Under K.S.A. 22–3201(e), “[t]he court may permit a complaint or information to be amended at any time before verdict or finding if no additional or different crime is charged and if substantial rights of the defendant are not prejudiced.” “Whether to allow the amendment is subject to the district court's discretion.” State v. Bischoff, 281 Kan. 195, 205, 131 P.3d 531 (2006). An abuse of discretion occurs when no reasonable person would agree with the trial court's decision. 281 Kan. at 205. Defendants bear the burden of proving that the trial court abused its discretion. 281 Kan. at 205.
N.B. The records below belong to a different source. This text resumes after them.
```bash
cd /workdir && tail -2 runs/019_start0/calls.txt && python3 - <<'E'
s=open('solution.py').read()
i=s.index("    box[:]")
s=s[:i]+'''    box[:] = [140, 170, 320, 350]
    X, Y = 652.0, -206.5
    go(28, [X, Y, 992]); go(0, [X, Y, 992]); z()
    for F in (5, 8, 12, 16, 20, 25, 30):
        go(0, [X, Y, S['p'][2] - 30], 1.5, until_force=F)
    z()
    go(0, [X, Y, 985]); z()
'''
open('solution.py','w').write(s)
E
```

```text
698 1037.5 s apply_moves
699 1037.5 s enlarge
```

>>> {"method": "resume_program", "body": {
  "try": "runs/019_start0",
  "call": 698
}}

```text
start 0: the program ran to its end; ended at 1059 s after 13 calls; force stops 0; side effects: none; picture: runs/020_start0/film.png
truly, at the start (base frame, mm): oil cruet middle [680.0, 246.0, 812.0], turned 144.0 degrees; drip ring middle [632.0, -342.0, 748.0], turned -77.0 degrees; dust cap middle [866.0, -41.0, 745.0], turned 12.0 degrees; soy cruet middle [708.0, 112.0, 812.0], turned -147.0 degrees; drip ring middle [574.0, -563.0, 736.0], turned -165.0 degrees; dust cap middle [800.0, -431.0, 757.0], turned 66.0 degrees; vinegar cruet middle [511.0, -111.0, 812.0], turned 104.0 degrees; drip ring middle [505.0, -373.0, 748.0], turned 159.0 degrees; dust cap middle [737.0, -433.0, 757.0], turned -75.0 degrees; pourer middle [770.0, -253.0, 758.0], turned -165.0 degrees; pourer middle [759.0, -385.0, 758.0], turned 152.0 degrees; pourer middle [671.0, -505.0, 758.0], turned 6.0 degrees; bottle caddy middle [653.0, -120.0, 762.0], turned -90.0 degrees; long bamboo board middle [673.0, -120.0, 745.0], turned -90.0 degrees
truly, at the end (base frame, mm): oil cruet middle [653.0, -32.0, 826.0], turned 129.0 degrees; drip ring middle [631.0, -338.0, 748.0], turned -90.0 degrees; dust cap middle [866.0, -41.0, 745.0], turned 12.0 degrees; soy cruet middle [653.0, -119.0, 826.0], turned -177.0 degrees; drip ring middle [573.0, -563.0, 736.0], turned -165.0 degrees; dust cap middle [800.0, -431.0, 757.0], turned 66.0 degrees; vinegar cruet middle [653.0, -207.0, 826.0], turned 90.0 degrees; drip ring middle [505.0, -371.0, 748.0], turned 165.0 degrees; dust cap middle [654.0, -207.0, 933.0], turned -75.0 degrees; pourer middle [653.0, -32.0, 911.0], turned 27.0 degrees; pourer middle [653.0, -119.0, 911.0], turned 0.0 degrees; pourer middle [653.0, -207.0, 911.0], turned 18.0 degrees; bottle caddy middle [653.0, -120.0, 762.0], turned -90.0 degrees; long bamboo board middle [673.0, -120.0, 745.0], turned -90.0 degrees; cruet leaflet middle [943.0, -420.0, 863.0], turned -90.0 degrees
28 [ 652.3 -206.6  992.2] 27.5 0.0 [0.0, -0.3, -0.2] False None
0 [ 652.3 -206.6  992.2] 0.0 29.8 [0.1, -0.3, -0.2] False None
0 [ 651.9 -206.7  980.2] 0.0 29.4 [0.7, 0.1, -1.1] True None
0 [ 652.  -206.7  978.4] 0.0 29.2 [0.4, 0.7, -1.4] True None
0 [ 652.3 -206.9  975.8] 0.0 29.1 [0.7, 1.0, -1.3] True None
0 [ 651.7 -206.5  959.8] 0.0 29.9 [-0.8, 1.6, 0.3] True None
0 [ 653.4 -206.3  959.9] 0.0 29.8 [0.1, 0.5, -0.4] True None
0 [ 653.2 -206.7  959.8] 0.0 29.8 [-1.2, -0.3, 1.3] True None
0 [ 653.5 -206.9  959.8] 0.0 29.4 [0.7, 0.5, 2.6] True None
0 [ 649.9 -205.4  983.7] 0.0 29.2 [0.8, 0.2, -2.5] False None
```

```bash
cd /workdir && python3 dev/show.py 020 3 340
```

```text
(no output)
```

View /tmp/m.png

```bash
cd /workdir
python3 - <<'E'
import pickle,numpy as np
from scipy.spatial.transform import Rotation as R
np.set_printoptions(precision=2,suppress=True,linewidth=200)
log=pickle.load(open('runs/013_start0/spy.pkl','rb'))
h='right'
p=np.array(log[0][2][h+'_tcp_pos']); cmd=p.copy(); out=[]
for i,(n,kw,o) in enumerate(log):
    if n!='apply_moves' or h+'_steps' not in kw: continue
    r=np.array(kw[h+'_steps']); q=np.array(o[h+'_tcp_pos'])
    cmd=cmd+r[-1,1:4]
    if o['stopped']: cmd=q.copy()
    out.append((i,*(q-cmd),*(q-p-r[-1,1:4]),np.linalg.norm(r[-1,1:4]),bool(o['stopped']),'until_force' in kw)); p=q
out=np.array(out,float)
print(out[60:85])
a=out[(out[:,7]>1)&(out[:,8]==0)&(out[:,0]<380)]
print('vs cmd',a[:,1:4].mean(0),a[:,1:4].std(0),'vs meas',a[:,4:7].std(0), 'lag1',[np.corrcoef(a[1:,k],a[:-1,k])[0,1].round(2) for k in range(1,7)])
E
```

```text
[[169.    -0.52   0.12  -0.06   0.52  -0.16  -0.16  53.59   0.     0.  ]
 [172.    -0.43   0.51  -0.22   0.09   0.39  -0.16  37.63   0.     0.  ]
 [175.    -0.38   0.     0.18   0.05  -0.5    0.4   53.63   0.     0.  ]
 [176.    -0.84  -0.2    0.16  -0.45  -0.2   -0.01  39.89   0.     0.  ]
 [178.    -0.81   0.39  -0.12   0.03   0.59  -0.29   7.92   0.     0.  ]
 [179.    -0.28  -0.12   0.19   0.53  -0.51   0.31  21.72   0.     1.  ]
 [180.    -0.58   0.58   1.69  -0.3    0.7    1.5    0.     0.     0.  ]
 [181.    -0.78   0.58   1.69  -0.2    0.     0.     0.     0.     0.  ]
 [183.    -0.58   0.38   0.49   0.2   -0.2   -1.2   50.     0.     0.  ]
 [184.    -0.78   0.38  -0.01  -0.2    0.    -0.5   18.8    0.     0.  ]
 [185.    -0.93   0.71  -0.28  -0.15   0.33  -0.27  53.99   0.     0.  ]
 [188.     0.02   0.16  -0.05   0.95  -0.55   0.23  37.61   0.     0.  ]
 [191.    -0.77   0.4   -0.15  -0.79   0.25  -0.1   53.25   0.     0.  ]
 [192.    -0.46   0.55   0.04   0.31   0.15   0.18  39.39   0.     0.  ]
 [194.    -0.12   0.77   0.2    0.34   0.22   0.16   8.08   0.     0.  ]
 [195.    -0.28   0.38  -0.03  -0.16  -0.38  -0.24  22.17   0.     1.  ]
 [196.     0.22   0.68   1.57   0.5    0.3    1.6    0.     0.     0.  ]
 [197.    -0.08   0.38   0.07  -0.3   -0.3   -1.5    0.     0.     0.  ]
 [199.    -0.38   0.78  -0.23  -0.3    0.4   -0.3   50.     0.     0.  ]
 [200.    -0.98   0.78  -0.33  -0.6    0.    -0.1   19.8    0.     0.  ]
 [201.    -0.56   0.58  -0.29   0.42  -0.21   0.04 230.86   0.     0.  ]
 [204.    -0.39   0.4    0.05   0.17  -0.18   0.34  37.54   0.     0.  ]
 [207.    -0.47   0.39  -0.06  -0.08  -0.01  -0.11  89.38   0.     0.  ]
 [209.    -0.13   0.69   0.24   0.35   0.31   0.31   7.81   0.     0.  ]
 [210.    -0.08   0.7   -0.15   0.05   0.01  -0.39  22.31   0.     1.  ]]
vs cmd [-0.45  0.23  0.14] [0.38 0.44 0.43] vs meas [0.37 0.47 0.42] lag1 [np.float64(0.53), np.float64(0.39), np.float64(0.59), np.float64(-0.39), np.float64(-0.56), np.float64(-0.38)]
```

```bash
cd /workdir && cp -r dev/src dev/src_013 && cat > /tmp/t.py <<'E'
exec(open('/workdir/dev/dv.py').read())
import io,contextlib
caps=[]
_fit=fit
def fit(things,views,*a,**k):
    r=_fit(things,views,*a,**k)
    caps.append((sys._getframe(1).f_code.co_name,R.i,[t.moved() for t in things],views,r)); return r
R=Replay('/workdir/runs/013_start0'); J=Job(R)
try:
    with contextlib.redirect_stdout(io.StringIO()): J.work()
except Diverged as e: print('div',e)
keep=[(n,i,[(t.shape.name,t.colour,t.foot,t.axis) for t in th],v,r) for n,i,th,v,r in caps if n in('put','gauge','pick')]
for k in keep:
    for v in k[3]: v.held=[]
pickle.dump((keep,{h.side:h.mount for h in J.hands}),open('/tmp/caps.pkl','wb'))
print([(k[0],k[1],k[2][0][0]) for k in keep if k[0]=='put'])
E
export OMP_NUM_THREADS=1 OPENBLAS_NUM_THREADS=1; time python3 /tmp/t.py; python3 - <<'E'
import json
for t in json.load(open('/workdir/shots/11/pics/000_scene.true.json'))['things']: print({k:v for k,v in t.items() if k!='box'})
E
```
On appeal, Campbell asserts that the amendments to Counts I, II, and III “caused unfair prejudice to the preparation and presentation of his defense at trial.” Campbell asserts that part of his defense strategy was that “he ‘was guilty’ but not guilty of everything alleged and not within the time frames alleged in the complaints.” By amending the complaint, Campbell argues that the trial court undermined his attack on K.D.'s credibility concerning her memory of the timing of the events. Campbell also argues that he should not be punished for the State's failure to investigate the actual time the family lived at the Pattie Street house. Based on these alleged errors, Campbell contends that he is entitled to a new trial.

Nevertheless, Campbell's arguments are meritless as Campbell was not prejudiced by the amendments to the complaint. In the past, our Supreme Court has examined and rejected similar arguments. See State v. Holman, 295 Kan. 116, 146, 284 P.3d 251 (2012); State v. Nunn, 244 Kan. 207, 224, 227–28, 768 P.2d 268 (1989); State v.. Van Cleave, 239 Kan. 117, 121, 716 P.2d 580 (1986); State v. Ferguson, 221 Kan. 103, 105–06, 558 P.2d 1092 (1976). For instance, in Ferguson, our Supreme Court explained that “[t]he fact the dates were amended to conform with the evidence [was] not prejudicial” because: (1) “[i]t was not a critical issue”; (2) “[n]o statute of limitations was involved”; (3) “[a]libi was not a defense to make dates important”; and (4) “[t]ime was not an element of the offense.” 221 Kan. at 105.

In Nunn, Nunn challenged the State's amendments to the complaint concerning the dates he committed indecent liberties with a child and aggravated criminal sodomy, arguing that the amendments prevented him from forming an adequate defense. The State amended the complaint from a 1–month and 2–week time frame in two separate counts, to a 1–year time frame in both counts. Our Supreme Court held that “[t]ime is not an indispensable ingredient of the offenses of indecent liberties with a child or aggravated criminal sodomy.” 244 Kan. 207, Syl. ¶ 19. Our Supreme Court further explained that “ ‘it is not unusual for uncertainty as to dates to appear particularly where the memories of children are involved.’ “ 244 Kan. at 227 (quoting State v. Sisson, 217 Kan. 475, 478, 536 P.2d 1369 [1975] ).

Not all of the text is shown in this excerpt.